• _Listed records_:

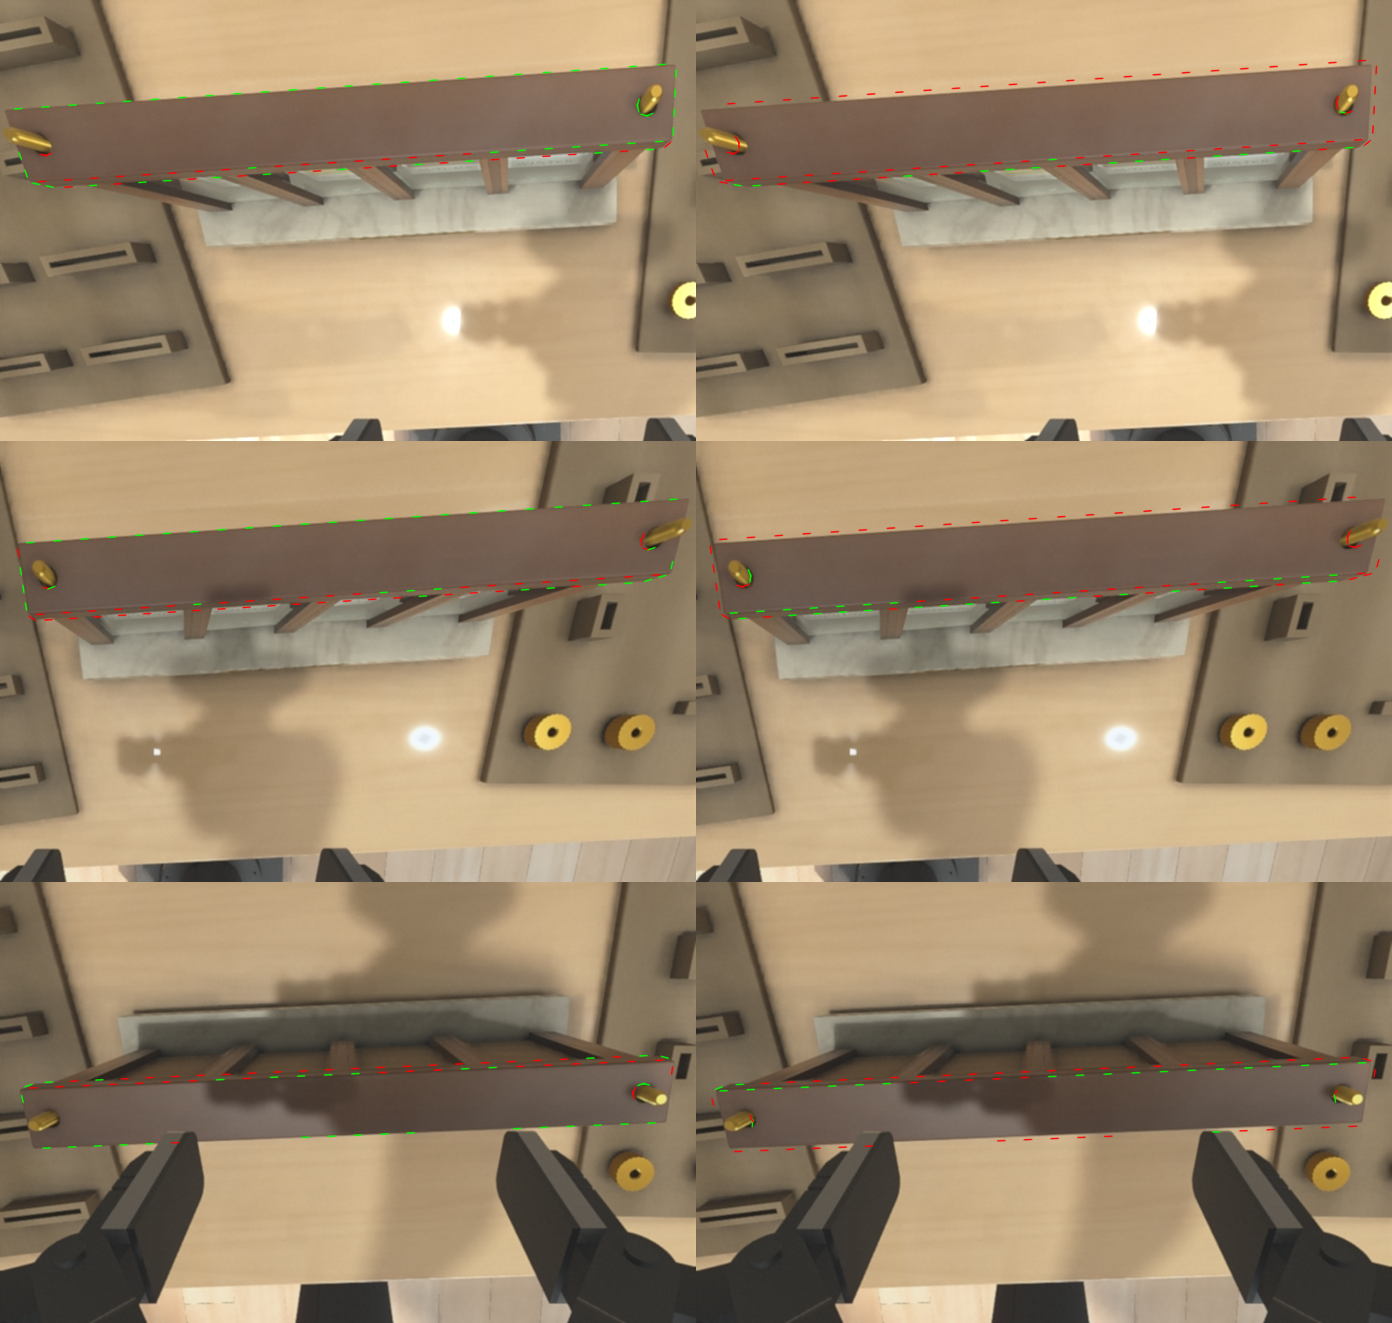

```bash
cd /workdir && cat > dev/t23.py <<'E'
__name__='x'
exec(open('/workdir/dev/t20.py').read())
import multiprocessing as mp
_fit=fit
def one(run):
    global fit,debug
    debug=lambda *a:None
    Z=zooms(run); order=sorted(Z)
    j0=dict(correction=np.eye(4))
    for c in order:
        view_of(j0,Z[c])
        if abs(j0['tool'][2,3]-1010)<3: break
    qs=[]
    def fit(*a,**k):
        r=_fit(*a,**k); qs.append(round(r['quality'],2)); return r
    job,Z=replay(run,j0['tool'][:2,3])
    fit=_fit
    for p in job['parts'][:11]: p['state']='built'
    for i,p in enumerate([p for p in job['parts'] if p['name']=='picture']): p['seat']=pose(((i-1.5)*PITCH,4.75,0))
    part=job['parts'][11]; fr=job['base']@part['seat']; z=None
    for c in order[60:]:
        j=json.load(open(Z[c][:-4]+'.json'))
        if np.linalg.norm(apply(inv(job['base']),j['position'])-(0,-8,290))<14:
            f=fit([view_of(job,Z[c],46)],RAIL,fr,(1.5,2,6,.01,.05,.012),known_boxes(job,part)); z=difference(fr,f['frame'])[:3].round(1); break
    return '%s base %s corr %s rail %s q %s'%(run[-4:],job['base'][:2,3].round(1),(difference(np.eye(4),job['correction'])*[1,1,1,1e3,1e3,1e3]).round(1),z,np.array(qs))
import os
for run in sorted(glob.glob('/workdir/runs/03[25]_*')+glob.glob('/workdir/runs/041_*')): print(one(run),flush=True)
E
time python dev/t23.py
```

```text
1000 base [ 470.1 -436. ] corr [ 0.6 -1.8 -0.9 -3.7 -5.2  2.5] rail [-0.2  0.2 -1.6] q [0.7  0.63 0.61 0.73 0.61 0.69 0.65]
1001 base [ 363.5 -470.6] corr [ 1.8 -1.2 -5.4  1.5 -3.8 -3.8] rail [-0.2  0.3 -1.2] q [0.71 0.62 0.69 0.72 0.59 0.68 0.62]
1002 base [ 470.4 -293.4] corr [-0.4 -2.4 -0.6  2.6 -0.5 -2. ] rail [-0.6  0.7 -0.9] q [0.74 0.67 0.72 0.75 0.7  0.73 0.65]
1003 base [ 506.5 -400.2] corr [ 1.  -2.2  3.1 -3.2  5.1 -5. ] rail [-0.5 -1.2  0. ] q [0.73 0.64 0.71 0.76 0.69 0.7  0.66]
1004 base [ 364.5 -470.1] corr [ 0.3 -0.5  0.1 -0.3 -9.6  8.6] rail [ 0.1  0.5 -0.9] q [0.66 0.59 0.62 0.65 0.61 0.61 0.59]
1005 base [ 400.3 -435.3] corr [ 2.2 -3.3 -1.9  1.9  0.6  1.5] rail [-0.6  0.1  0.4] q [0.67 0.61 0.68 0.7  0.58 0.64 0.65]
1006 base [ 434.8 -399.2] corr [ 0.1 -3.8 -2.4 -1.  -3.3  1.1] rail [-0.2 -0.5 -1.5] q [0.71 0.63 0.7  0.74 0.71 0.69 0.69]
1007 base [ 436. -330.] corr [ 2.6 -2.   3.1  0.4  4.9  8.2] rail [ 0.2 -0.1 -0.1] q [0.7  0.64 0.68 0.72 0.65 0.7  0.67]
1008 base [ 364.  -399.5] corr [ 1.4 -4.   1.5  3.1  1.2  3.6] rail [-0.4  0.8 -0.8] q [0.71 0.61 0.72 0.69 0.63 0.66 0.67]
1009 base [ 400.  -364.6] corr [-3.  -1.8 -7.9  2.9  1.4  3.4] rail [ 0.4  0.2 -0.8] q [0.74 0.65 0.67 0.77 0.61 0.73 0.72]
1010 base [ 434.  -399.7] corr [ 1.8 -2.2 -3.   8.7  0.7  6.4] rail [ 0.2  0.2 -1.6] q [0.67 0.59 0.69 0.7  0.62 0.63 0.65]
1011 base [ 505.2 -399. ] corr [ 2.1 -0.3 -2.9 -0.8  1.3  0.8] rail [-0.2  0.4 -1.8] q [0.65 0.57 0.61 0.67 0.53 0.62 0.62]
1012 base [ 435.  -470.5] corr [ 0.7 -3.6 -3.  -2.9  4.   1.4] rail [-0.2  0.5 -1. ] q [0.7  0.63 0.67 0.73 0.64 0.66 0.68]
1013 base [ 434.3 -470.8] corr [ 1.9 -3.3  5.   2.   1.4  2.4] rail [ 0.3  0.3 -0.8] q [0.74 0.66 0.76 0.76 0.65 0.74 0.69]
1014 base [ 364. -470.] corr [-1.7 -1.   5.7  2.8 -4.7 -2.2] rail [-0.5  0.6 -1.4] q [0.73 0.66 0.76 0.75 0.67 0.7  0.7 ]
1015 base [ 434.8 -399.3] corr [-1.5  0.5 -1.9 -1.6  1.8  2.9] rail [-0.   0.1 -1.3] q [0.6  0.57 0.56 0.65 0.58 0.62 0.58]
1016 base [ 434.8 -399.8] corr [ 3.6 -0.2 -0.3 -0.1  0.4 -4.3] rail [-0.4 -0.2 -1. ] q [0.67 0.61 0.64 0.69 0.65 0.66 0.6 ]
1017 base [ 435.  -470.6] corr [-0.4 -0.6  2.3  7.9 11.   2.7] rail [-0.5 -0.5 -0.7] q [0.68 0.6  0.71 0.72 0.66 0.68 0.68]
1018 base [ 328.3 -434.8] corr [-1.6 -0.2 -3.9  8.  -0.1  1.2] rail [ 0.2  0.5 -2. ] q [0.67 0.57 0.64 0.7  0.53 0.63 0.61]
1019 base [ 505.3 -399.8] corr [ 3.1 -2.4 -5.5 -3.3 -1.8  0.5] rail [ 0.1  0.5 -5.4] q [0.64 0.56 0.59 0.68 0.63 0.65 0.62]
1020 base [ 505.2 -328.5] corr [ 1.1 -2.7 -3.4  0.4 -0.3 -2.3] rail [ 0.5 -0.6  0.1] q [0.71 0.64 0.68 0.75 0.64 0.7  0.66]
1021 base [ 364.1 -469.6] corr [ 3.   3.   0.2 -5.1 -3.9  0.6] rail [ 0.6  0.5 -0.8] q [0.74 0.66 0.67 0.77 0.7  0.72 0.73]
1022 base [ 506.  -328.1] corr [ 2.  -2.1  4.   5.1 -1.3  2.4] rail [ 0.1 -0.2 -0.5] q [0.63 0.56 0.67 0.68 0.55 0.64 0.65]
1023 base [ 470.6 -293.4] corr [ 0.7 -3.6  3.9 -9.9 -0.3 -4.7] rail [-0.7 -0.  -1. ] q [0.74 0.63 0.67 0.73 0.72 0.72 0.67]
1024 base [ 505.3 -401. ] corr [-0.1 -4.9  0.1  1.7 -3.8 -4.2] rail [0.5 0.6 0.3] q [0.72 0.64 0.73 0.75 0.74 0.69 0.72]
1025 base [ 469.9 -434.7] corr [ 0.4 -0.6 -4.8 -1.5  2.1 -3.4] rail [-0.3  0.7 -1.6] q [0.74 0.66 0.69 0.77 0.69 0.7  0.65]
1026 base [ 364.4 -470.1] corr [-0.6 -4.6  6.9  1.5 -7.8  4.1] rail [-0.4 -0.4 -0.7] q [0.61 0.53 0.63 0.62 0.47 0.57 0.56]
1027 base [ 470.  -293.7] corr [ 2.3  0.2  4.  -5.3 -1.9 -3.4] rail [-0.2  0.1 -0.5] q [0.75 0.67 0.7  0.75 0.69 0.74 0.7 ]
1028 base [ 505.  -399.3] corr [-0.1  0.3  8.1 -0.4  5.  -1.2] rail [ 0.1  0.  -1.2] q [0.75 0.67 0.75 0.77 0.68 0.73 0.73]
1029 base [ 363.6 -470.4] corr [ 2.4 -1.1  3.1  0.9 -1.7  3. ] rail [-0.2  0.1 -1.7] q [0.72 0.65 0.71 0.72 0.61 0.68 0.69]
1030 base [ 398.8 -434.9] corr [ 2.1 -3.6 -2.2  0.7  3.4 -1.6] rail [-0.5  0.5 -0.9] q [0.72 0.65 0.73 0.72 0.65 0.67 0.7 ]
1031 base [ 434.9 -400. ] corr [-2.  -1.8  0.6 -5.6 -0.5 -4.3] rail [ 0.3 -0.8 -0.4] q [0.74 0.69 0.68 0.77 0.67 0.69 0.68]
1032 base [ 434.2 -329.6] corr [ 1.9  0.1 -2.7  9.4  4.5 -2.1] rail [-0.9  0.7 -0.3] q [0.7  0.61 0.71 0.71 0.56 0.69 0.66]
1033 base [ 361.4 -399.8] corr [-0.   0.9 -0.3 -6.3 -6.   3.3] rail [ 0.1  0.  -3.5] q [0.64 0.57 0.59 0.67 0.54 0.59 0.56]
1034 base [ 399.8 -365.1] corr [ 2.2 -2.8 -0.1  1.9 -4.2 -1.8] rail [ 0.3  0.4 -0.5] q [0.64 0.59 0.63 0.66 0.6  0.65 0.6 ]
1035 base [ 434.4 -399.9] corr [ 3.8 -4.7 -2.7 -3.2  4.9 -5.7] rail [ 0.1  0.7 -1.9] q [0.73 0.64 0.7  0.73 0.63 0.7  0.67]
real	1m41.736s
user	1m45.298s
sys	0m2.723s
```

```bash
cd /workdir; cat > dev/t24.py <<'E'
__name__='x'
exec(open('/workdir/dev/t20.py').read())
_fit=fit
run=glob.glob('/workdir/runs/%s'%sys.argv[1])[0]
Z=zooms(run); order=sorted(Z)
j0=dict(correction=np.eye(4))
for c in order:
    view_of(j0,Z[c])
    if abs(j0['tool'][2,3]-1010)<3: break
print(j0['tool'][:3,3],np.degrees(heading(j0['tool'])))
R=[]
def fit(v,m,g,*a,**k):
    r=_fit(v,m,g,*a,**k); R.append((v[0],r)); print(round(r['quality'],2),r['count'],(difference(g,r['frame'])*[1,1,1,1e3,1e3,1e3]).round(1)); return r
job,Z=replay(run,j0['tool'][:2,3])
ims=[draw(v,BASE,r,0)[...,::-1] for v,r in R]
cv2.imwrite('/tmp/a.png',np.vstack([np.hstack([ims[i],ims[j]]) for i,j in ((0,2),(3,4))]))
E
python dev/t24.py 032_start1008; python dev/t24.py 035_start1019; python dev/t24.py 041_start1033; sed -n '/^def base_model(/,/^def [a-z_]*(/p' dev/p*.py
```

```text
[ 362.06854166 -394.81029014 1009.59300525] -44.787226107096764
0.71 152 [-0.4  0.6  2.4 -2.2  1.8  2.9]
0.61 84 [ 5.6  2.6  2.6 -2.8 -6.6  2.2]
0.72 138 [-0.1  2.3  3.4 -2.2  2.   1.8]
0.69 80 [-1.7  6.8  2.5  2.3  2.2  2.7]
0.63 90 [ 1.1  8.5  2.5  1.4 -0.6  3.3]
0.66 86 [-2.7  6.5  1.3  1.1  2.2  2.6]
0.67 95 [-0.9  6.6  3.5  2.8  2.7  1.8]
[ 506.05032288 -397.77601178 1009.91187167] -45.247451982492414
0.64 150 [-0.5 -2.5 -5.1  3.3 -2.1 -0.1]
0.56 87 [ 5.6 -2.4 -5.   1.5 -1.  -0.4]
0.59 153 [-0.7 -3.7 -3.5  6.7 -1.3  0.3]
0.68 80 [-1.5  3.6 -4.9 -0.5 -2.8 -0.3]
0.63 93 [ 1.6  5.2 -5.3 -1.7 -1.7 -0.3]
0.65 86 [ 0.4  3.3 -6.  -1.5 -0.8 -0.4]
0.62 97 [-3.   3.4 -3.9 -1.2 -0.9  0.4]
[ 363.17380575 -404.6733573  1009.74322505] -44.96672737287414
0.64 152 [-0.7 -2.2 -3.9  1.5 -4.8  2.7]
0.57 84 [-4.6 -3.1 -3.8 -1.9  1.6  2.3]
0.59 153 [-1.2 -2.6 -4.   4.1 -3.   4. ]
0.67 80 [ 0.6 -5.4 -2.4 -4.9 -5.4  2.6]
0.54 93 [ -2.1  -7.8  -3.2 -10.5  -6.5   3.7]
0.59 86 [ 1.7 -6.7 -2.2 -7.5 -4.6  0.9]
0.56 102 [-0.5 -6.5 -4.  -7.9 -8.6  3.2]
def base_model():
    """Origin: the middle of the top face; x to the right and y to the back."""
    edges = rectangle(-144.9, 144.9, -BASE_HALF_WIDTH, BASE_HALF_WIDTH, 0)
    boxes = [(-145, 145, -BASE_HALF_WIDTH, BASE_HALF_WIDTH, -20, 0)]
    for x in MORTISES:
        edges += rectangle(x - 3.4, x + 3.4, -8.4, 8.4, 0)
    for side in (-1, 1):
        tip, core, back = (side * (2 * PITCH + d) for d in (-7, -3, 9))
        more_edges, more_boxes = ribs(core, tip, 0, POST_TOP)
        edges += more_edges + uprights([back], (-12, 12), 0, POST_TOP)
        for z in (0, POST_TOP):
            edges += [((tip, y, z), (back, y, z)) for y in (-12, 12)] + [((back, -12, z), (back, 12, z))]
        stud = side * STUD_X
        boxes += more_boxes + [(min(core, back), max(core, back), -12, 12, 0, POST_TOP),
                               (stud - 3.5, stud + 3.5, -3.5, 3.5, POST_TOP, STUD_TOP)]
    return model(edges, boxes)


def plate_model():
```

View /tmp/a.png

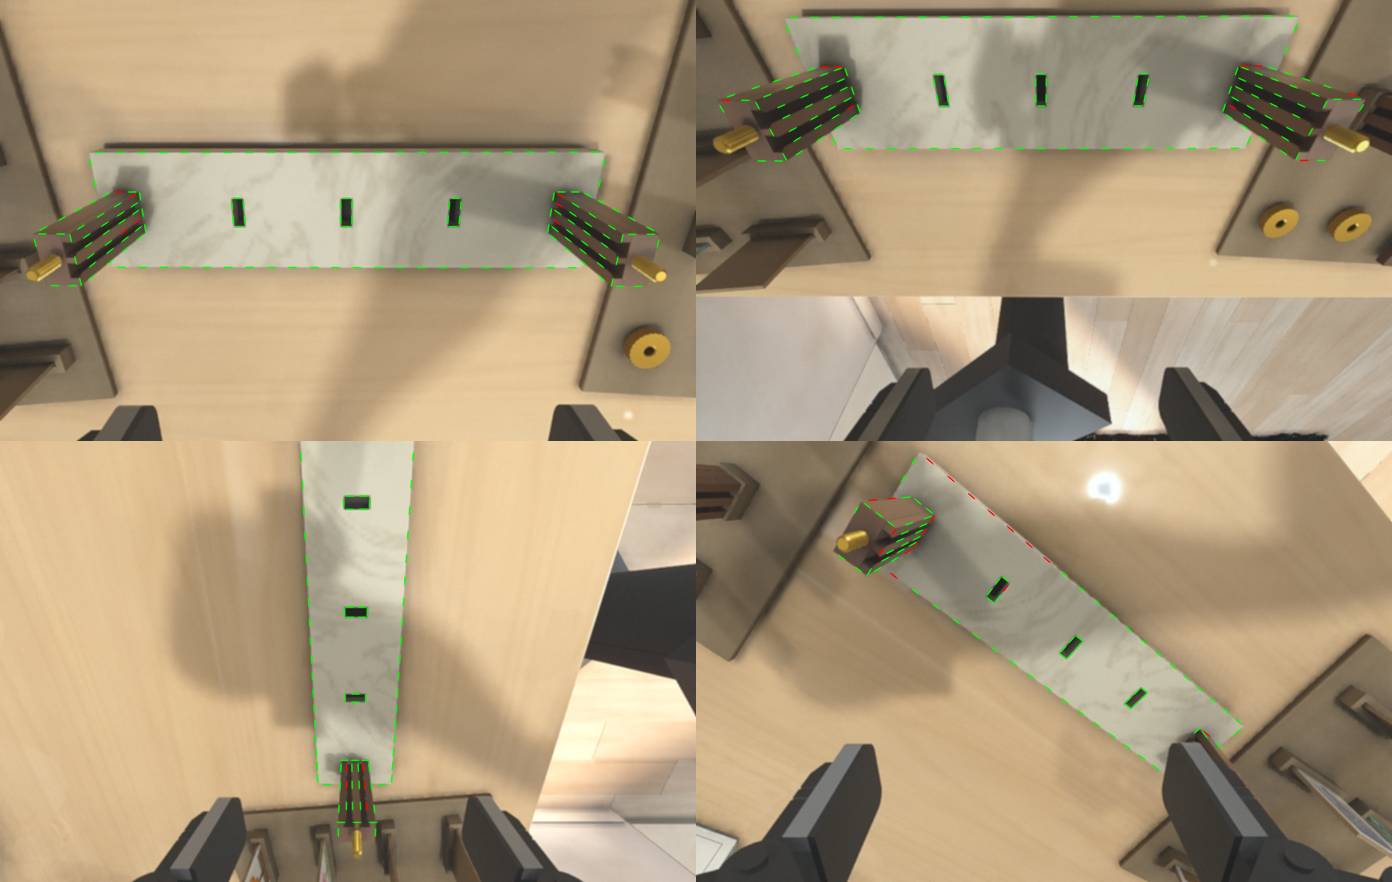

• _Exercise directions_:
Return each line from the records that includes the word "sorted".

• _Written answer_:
    Z=zooms(run); order=sorted(Z)
for run in sorted(glob.glob('/workdir/runs/03[25]_*')+glob.glob('/workdir/runs/041_*')): print(one(run),flush=True)
Z=zooms(run); order=sorted(Z)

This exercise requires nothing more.